美国国家公共电台 NPR In Kitchens Across New York, 'Oh My Sweet Land' Serves Up Stories Of Syria(在线收听

 

AILSA CHANG, HOST:

Many plays have been called kitchen sink dramas because of their attempts at realism. A new play takes that to the extreme. "Oh My Sweet Land" uses not only the sink but the stove, refrigerator, food processor, a chopping board and a very big knife in kitchens all across New York. In these intimate settings, audiences watch an actress prepare a typical Syrian dish and tell stories about the civil war. Here's Jeff Lunden.

JEFF LUNDEN, BYLINE: The kitchen I went to in Carroll Gardens, Brooklyn, was clean and organized - baskets of lemons, rows of cooking oil. As music played on the radio, a woman with long, curly hair puttered around the kitchen, putting a package of meat in the fridge, sauteing pine nuts. Then she began to speak.

(SOUNDBITE OF PLAY, "OH MY SWEET LAND")

NADINE MALOUF: (As character) Since I came back, I make kibbeh again and again as if I want to close a hole in my soul.

AMIR NIZAR ZUABI: I had to guarantee that the audience tears up, so there's a lot of onion cutting.

LUNDEN: That's Amir Nizar Zuabi, the playwright and director of "Oh My Sweet Land." A Palestinian, he got the idea for the play several years ago when he traveled to Syrian refugee camps in Jordan. He adapted several of the stories he heard. And since food and hospitality are a cornerstone of Arab culture, he included cooking.

ZUABI: I didn't want to do a horror show. It's important to remember that this is an attack on a culture. Not just the political situation, it's an attack on the way of life. And the loss in Syria is also this. It's the loss of normality, of just the ability to break bread together and meet.

(SOUNDBITE OF PLAY, "OH MY SWEET LAND")

MALOUF: (As character) I (laughter) remember my father standing at the window, shouting (foreign language spoken) to strangers when they walked by (laughter). Come in. Eat - people looking at the strange man holding a plate of food at the window, inviting passers-by in for coffee or food. (Foreign language spoken).

I had never done anything so difficult before (laughter).

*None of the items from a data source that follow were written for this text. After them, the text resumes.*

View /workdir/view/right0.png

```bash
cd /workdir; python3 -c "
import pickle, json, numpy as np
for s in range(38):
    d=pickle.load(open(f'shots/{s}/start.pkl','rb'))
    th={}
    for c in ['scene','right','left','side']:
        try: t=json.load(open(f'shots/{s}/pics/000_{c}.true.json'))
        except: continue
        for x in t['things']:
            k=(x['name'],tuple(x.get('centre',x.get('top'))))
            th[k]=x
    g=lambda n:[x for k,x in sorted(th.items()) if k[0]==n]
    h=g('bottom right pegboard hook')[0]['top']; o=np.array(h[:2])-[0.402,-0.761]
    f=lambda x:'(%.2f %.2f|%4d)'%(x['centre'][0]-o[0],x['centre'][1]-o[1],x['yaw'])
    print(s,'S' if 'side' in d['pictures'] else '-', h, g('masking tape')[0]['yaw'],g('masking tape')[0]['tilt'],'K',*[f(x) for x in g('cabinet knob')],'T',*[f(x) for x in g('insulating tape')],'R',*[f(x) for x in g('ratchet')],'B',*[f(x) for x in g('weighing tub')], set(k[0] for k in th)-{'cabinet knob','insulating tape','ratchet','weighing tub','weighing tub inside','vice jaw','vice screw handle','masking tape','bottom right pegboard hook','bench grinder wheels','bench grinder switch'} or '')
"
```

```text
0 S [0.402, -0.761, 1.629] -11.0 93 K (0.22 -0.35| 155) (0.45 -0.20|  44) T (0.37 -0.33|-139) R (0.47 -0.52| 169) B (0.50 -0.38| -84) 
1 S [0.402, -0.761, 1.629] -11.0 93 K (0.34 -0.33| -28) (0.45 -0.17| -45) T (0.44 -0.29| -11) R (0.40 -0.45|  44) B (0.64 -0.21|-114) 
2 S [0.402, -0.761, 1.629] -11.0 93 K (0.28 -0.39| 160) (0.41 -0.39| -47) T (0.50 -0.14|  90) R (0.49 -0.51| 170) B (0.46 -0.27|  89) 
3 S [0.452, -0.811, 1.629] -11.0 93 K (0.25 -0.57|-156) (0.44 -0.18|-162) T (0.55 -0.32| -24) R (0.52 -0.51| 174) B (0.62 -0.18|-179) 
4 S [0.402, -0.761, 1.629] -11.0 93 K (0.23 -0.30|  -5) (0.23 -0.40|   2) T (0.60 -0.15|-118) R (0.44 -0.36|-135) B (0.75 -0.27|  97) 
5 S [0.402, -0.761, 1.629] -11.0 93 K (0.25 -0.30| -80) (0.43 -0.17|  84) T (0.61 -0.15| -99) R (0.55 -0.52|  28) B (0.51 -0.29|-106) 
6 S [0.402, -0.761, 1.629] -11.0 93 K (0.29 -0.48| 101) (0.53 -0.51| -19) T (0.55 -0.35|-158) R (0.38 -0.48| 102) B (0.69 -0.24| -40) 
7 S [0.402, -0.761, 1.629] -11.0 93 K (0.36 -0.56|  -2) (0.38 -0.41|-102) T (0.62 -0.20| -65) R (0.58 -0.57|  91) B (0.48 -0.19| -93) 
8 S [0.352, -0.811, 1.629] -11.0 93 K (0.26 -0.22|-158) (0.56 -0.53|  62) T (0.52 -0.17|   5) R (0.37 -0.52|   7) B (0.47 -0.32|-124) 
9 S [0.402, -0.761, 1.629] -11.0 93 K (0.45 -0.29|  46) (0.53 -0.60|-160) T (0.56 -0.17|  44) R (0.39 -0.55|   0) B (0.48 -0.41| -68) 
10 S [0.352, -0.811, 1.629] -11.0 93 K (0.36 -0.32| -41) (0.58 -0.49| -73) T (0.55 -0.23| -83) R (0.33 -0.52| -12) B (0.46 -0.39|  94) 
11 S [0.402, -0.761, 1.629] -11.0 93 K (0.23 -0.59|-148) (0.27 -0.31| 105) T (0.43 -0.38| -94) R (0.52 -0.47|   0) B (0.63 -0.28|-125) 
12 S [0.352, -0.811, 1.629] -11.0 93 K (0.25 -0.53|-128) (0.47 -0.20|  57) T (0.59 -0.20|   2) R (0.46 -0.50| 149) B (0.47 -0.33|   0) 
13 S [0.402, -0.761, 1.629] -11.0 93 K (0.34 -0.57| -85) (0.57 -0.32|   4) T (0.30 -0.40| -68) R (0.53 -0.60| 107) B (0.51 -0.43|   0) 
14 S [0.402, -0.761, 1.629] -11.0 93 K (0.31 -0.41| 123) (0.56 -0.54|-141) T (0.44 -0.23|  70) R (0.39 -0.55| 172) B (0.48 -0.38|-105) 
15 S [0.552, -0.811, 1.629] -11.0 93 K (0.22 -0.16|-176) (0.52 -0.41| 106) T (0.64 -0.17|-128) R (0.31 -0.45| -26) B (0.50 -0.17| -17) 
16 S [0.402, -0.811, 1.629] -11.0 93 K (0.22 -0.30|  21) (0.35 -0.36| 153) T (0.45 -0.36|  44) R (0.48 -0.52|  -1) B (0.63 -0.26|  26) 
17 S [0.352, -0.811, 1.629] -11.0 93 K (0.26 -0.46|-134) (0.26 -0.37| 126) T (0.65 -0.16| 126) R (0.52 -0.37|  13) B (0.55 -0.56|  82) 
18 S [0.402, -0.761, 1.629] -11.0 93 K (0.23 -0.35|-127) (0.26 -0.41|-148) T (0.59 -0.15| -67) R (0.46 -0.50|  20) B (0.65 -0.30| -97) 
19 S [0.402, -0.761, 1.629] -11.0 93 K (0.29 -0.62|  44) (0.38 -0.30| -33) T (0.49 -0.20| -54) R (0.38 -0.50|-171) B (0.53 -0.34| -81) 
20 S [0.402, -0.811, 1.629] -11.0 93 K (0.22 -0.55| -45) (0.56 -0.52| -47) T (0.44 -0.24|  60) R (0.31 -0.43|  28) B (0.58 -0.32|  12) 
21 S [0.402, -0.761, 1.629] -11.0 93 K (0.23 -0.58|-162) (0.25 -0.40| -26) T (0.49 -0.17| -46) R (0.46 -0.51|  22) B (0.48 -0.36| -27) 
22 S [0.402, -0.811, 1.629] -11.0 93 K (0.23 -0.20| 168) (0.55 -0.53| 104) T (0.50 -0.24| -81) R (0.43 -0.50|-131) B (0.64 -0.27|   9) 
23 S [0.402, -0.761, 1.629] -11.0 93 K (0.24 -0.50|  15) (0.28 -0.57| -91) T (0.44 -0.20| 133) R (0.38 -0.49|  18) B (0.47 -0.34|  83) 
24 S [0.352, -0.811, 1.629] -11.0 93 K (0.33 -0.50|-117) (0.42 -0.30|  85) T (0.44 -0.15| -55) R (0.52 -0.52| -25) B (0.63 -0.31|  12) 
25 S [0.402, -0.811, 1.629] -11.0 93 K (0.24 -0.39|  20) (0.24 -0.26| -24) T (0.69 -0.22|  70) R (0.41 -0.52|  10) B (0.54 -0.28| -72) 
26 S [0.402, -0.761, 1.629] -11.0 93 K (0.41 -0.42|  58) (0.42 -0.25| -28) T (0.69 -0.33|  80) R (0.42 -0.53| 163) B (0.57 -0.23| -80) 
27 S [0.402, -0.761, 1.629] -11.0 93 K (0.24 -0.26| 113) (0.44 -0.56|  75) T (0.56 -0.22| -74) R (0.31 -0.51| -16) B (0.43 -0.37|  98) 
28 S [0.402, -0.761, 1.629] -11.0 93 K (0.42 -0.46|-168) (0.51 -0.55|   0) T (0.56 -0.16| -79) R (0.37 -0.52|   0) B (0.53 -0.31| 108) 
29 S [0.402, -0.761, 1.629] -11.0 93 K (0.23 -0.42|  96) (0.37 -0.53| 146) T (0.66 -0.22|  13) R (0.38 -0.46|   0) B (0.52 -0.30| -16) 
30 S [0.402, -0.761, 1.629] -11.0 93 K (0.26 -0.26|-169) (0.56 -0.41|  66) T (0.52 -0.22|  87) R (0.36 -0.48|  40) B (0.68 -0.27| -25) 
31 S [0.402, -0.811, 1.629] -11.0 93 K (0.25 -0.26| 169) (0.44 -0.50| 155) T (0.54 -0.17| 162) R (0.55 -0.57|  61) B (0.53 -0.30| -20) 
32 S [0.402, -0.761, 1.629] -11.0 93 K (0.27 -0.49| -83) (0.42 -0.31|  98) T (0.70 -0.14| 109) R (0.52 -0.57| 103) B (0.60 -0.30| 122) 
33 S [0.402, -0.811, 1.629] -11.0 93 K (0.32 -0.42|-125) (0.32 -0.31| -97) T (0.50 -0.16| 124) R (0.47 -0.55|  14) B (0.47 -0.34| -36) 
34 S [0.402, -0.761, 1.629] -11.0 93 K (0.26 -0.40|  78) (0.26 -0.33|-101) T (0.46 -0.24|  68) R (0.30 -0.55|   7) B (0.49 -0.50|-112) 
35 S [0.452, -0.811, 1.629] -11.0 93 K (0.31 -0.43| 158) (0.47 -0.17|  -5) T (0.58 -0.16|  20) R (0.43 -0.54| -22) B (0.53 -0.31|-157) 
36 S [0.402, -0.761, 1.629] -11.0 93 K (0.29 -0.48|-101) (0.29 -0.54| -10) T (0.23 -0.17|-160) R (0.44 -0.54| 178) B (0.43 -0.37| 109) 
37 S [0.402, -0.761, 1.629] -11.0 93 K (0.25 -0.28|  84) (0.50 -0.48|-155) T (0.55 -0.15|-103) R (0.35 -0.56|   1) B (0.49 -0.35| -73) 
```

LUNDEN: Actress Nadine Malouf not only tells the harrowing story of a woman who follows her Syrian lover to the Middle East but cooks kibbeh while she tells it.

MALOUF: I have nicked myself a few times. I've burnt myself with oil. I've - you know, wounds - war wounds.

LUNDEN: The Australian actress of Middle Eastern and European descent says dealing with the emotions and cooking...

MALOUF: It was a little bit like, you know, rubbing your belly and tapping your head at the same time.

(SOUNDBITE OF PLAY, "OH MY SWEET LAND")

MALOUF: (As character) All around us, Syrians argue loudly about politics.

LUNDEN: As the kitchen gets messier, so does the story.

(SOUNDBITE OF PLAY, "OH MY SWEET LAND")

MALOUF: (As character) We arrive in Tafas. Some of the buildings have been so heavily shelled, they seem to defy gravity. They look like lace, like concrete lingerie.

LUNDEN: Watching the play in this setting becomes almost painfully intimate for both the audience and the actor, says Nadine Malouf.

MALOUF: You tell immediately, you know, like, who doesn't want you to look at them. And I understand that because there's, you know, a safety in the audience being in the dark and the actors on the stage. And that's very safe for both parties. Here, no one is safe (laughter).

LUNDEN: After the show, audience members stood outside to chat and eat a piece of baklava. Allison Martin, a nurse practitioner, called the experience incredibly visceral.

ALLISON MARTIN: Being in the small space and the smell of the onions midway through really brings the far away to right here in front of us.

LUNDEN: And that's the point of "Oh My Sweet Land." The onions, spices and stories linger long after the final bow. For NPR News, I'm Jeff Lunden in New York.